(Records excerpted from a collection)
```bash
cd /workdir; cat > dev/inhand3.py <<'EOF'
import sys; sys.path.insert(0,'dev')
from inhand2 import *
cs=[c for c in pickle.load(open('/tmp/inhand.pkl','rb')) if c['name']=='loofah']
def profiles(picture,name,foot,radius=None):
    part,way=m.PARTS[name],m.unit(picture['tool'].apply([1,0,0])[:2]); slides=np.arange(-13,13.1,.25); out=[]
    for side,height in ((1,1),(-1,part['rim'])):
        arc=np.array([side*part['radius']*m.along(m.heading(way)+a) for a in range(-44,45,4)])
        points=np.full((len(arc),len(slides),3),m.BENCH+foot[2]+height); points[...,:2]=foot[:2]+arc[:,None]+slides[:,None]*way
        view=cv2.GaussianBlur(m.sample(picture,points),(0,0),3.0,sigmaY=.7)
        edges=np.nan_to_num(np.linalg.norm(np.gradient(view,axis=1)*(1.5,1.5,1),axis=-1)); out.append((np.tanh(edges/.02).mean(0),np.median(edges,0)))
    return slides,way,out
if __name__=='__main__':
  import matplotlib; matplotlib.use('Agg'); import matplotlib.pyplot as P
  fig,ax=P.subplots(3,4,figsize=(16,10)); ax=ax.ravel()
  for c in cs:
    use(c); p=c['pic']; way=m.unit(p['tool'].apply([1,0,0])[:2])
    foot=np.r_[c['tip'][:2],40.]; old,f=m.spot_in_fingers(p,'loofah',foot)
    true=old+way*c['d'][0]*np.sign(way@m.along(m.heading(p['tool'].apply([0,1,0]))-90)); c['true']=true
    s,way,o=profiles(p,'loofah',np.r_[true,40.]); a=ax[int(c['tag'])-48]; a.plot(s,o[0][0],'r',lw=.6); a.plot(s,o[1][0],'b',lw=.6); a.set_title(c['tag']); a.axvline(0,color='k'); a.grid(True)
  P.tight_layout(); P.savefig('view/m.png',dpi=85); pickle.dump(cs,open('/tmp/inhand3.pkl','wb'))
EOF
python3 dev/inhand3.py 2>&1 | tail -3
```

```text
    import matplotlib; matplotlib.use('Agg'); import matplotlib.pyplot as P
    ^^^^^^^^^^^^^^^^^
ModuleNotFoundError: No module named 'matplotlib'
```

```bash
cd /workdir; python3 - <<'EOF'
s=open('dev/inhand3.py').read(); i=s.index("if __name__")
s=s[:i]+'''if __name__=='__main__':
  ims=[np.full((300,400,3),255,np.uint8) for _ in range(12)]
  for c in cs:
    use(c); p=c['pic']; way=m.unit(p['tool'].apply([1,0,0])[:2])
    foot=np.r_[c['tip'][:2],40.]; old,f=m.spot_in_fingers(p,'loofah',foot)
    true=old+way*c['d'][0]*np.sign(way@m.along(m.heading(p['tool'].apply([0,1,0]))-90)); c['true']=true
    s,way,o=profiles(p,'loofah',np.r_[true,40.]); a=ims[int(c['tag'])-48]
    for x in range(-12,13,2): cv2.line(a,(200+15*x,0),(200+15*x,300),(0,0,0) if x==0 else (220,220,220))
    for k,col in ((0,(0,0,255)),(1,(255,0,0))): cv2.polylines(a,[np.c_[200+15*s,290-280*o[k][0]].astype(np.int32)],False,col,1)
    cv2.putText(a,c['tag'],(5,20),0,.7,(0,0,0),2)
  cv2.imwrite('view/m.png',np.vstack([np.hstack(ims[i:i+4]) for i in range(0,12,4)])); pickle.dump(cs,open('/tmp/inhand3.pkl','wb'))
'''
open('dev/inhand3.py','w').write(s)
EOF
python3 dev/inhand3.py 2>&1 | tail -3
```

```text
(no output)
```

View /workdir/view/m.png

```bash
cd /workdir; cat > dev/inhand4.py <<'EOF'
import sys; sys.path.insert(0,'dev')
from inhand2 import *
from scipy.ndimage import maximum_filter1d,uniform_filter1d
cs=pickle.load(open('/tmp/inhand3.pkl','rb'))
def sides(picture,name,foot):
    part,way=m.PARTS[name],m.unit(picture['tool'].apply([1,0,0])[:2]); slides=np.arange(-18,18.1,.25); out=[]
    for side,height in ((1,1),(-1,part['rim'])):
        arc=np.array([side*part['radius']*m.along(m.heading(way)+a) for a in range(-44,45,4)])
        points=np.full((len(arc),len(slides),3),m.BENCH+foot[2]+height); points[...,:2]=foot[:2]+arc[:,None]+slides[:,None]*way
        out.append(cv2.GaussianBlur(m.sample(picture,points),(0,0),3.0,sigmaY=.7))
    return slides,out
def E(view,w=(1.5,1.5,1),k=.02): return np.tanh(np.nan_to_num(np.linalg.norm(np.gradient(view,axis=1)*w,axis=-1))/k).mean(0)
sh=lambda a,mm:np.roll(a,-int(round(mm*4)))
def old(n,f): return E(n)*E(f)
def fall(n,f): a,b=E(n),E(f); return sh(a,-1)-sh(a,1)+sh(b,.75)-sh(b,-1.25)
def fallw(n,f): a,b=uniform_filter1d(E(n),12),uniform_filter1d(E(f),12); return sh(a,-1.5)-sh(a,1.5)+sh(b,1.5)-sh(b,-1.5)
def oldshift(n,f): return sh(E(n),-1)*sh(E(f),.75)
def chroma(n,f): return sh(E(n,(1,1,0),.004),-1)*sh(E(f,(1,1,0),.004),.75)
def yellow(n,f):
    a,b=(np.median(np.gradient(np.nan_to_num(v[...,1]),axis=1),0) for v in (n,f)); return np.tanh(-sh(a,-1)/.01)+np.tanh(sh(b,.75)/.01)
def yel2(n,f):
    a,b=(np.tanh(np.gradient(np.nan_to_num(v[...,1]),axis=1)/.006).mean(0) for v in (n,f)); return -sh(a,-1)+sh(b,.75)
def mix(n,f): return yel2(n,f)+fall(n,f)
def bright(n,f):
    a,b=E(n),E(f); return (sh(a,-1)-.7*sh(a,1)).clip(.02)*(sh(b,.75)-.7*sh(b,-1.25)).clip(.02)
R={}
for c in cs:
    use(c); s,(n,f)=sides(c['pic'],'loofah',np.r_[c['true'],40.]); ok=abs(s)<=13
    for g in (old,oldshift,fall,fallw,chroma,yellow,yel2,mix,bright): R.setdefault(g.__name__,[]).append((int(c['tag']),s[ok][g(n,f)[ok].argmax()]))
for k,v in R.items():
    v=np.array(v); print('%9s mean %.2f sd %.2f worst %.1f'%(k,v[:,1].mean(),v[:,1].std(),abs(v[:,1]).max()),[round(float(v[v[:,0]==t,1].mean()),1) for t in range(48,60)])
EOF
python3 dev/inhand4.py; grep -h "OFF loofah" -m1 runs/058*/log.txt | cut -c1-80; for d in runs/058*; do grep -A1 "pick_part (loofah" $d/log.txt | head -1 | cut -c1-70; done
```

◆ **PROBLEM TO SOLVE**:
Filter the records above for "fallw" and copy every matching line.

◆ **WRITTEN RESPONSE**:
def fallw(n,f): a,b=uniform_filter1d(E(n),12),uniform_filter1d(E(f),12); return sh(a,-1.5)-sh(a,1.5)+sh(b,1.5)-sh(b,-1.5)
    for g in (old,oldshift,fall,fallw,chroma,yellow,yel2,mix,bright): R.setdefault(g.__name__,[]).append((int(c['tag']),s[ok][g(n,f)[ok].argmax()]))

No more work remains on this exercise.